How the Simplex method works

One or probably the most important algorithm in mathematical optimization is the Simplex method. Its origin dates back to the year 1947 when it was introduced by George Dantzig. It is the most widely used method to solve linear programming problems even though its worst case complexity is not polynomial and up till now no modification with this desired property is known. Despite this theoretical drawback it turns out that the simplex performs very well in practice and that it can be implemented to handle most real problems very well. In this post I will try to explain this popular algorithm in the way I currently understand it.

It all starts with some generic linear program:

\[ \begin{align} \max\; & c^\intercal x \\ \text{s.t.}\; & Ax & \leq b \\ & x & \geq 0 \end{align} \]

A linear program describes some multidimensional polyhedron and we are looking for a point that maximizes a linear function which geometrically means that it is the furthest point into some specified direction.
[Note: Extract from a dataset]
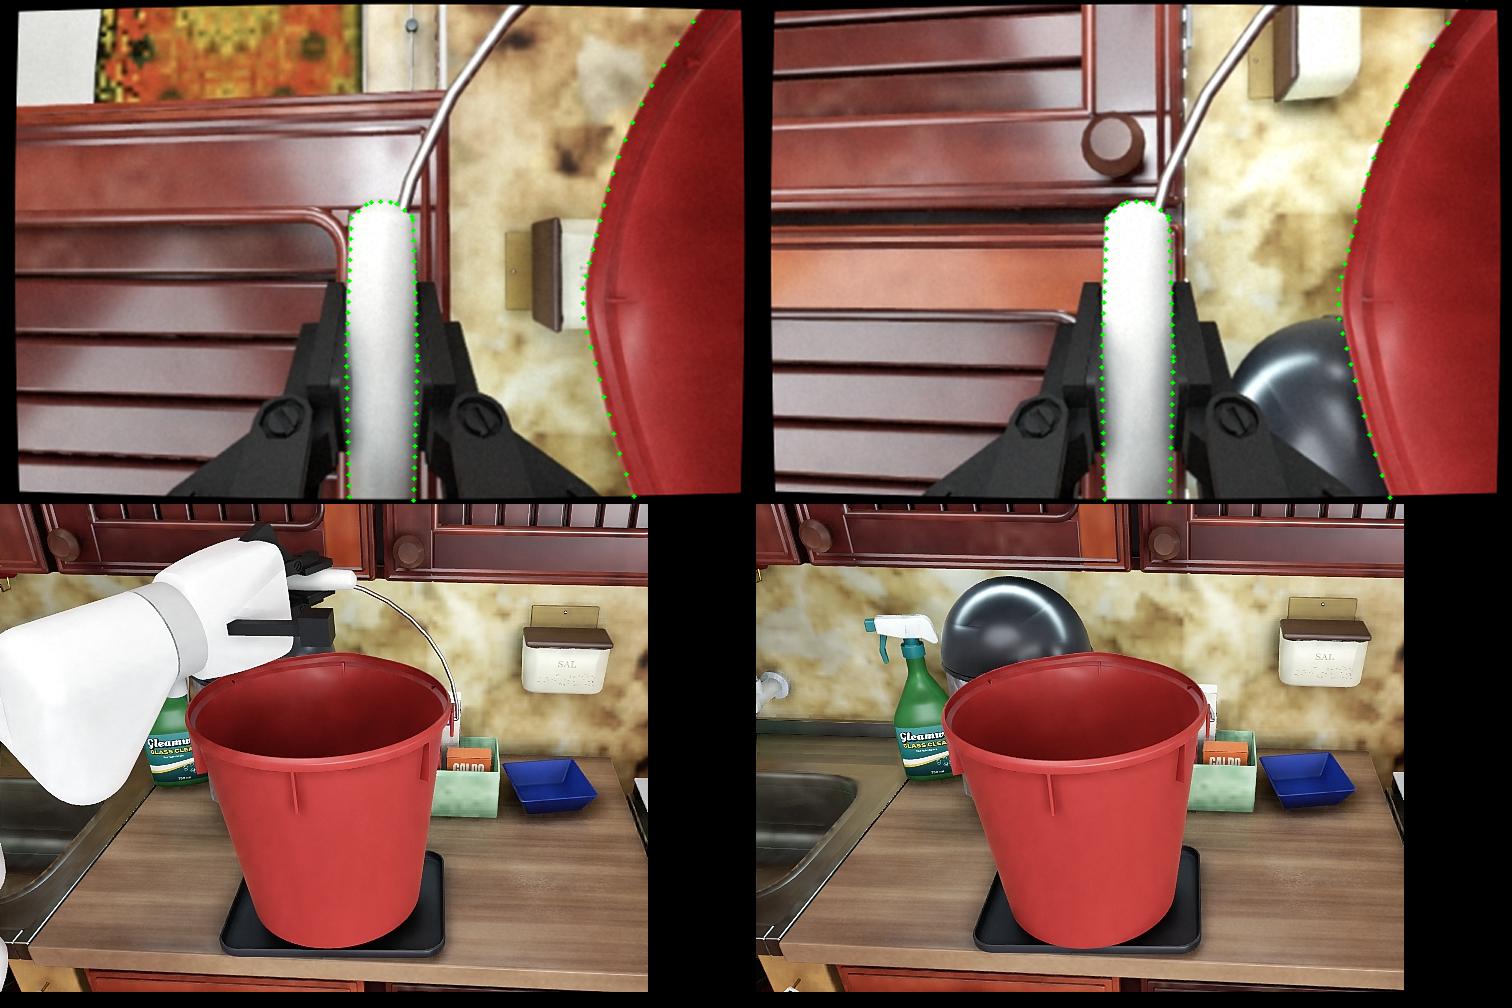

In 2D this could look as follows:

Despite this simplicity linear programs are very versatile and can describe a vast amount of problems, even though such models will likely have thousands of variables which prohibits us from imagining the resulting polytope.

Before we start to solve a linear program we need to first look at the properties of an optimal solution. For any constrained optimization problem (no matter if linear or not) there are two possibilities where an optimum can be: either it is somewhere inside the constraint region or it sits on its boundary. This insight is not very surprising. But given a linear objective we can quickly see that no optimal solution will be in the interior - it would be quite stupid to not go all the way along the direction of the objective. If even the constraints are linear (making the feasible region a polyhedron), we get the nice property that there will always be an optimal solution on one of the corners of the polyhedron. There may be other optimal points (one of the sides of the polyhedron could have the same angle as the objective) but one of them has to be on a corner.

The next insight is, that given we are on a corner of the polytope that is not an optimal one, there is one of the sides that we can walk along and improve the objective. This stems from the fact that our feasible region is convex:

A convex and a non-convex set

The idea is now to start in some corner of the polytope (it might not be easy to find that in the first place - but let us assume we found one lying around). Then go along some improving side until we can't anymore - and there we have our optimum.

How does this work in detail? First we need a way to describe the solution we have at hand. As it lies upon some of the constraints those constraints need to be satisfied with equality. Solving a system of linear equalities of the type

\( B x = d \)

is straighforward if B is a square matrix and invertible. This means if we choose a certain number of variables and the same number of constraints to be fulfilled with equality, we can calculate some point lying on exactly those constraints using only the specified variables. The optimal solution has to specifiable in this way, we just don't know yet, which variables and constraints we should choose.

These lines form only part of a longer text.